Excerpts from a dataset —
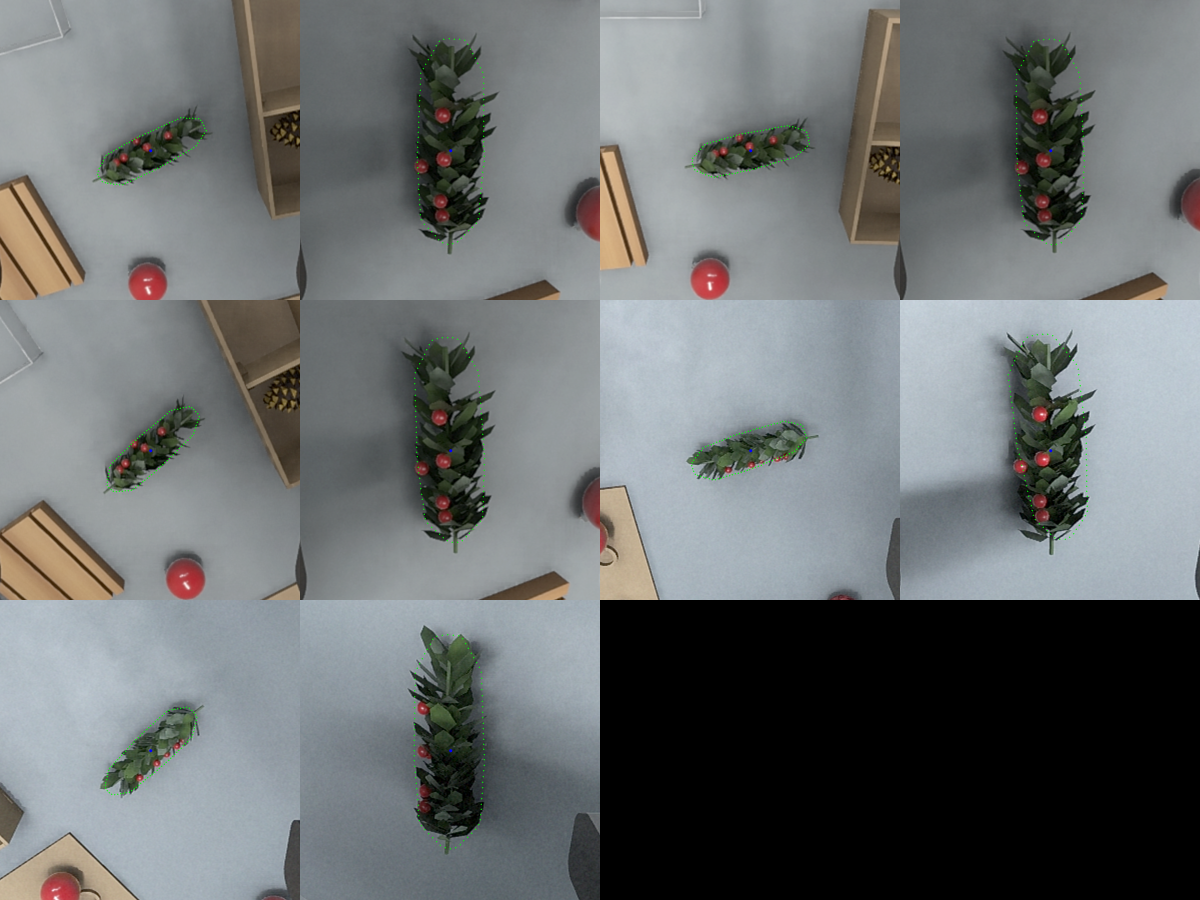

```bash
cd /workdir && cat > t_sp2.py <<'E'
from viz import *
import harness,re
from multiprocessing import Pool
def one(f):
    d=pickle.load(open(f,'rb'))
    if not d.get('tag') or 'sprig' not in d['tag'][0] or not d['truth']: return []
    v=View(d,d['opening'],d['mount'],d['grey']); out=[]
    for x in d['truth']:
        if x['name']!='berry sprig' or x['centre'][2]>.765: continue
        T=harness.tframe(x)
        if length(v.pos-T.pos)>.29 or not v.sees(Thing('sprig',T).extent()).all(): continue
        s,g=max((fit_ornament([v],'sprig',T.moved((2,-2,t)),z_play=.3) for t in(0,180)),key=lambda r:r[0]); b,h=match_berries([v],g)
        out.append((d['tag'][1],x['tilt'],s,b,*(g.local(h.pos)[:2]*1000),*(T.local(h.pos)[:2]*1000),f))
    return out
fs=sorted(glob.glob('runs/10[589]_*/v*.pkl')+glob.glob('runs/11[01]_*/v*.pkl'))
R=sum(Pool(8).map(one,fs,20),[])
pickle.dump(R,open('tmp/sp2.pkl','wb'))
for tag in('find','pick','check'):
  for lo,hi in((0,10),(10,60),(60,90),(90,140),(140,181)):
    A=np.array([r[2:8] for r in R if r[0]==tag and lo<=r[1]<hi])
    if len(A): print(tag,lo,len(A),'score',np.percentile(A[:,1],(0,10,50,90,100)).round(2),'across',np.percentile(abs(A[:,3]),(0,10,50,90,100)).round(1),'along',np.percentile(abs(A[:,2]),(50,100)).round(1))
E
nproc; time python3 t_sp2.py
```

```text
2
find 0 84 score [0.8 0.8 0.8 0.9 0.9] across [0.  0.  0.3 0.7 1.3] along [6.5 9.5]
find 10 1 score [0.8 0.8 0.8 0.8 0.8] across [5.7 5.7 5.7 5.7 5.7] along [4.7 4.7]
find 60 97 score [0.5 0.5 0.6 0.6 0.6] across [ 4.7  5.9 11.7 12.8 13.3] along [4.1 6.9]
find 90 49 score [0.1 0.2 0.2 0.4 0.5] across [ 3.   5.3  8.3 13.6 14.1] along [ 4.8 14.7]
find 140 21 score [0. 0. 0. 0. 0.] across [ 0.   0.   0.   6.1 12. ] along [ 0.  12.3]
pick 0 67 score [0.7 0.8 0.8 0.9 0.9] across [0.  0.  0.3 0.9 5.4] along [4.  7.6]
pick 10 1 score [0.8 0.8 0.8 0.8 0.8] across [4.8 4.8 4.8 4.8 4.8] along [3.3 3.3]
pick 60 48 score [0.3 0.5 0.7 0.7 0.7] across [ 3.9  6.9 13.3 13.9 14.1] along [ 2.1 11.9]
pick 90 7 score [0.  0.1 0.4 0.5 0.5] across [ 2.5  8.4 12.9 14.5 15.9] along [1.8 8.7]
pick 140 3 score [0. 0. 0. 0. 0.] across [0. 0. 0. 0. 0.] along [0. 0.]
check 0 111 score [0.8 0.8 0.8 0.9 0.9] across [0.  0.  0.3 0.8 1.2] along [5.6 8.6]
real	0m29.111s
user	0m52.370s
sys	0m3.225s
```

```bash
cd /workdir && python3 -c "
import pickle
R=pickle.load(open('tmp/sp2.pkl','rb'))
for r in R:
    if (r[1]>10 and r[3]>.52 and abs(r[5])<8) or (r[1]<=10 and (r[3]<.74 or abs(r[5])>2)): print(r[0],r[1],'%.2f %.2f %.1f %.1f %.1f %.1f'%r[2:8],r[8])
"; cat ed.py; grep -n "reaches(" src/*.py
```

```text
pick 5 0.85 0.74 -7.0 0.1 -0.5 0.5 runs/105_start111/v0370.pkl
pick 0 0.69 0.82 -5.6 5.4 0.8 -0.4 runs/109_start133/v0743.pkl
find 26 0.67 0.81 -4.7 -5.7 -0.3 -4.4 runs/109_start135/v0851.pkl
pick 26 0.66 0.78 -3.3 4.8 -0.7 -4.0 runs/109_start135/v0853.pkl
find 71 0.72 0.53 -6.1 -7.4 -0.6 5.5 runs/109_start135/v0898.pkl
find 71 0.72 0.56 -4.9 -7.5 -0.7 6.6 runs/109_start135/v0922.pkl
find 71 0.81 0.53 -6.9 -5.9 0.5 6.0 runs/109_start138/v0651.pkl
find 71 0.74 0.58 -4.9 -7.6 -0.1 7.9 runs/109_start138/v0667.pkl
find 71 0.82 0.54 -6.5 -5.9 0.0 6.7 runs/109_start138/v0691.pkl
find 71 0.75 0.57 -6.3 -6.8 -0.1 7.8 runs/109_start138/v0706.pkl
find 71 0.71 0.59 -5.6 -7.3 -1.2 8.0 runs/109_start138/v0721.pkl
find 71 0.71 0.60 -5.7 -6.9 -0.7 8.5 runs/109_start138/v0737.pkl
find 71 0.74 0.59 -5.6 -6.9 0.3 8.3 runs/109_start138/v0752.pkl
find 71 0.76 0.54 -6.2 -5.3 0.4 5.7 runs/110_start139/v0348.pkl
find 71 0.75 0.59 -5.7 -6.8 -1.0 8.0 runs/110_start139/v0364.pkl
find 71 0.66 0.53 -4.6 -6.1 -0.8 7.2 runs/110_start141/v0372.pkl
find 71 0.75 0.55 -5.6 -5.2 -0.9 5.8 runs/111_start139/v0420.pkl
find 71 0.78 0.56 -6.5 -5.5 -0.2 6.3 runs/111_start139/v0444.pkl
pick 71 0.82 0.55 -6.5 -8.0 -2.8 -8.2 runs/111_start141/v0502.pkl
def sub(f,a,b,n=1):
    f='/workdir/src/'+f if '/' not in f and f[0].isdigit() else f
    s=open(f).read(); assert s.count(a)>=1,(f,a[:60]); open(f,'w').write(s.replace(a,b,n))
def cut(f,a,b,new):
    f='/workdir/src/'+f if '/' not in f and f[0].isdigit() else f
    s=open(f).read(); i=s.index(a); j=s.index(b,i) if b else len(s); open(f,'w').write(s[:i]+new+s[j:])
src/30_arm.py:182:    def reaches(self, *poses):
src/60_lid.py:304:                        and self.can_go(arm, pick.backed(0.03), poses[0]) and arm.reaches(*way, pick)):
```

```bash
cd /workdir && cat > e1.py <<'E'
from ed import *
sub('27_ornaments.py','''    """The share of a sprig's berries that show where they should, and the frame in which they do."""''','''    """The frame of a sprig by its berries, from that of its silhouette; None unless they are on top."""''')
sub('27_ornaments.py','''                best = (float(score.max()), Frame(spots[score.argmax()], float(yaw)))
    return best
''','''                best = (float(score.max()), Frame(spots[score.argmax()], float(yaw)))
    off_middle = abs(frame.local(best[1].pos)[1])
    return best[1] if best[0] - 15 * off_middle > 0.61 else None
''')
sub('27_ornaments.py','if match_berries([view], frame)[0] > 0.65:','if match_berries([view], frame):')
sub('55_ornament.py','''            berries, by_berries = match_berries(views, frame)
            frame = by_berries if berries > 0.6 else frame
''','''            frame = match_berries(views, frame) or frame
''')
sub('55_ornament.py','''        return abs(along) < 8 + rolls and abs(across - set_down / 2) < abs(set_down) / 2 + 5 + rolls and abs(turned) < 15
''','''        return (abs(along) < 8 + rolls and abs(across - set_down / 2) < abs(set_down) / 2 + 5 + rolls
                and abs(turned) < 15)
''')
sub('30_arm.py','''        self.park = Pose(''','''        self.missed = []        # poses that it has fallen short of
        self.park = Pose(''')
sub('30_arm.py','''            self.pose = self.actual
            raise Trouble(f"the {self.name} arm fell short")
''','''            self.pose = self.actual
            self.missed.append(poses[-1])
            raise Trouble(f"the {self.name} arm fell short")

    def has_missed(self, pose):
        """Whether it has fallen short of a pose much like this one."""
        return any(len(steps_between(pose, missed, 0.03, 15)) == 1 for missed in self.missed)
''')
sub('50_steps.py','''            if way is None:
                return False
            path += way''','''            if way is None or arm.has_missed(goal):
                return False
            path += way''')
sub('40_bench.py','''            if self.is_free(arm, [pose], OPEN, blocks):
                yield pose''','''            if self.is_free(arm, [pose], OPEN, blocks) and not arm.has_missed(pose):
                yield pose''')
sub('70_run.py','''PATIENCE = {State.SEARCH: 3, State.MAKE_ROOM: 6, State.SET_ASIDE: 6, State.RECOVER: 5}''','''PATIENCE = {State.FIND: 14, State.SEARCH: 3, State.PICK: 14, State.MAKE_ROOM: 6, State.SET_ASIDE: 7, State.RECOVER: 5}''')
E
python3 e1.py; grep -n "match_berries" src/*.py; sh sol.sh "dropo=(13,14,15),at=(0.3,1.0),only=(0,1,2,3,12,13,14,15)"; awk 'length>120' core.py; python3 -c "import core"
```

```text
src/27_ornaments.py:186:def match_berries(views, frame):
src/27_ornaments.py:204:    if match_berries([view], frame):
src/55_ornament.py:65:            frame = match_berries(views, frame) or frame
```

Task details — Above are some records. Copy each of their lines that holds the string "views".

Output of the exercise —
sub('55_ornament.py','''            berries, by_berries = match_berries(views, frame)
''','''            frame = match_berries(views, frame) or frame
src/27_ornaments.py:186:def match_berries(views, frame):
src/55_ornament.py:65:            frame = match_berries(views, frame) or frame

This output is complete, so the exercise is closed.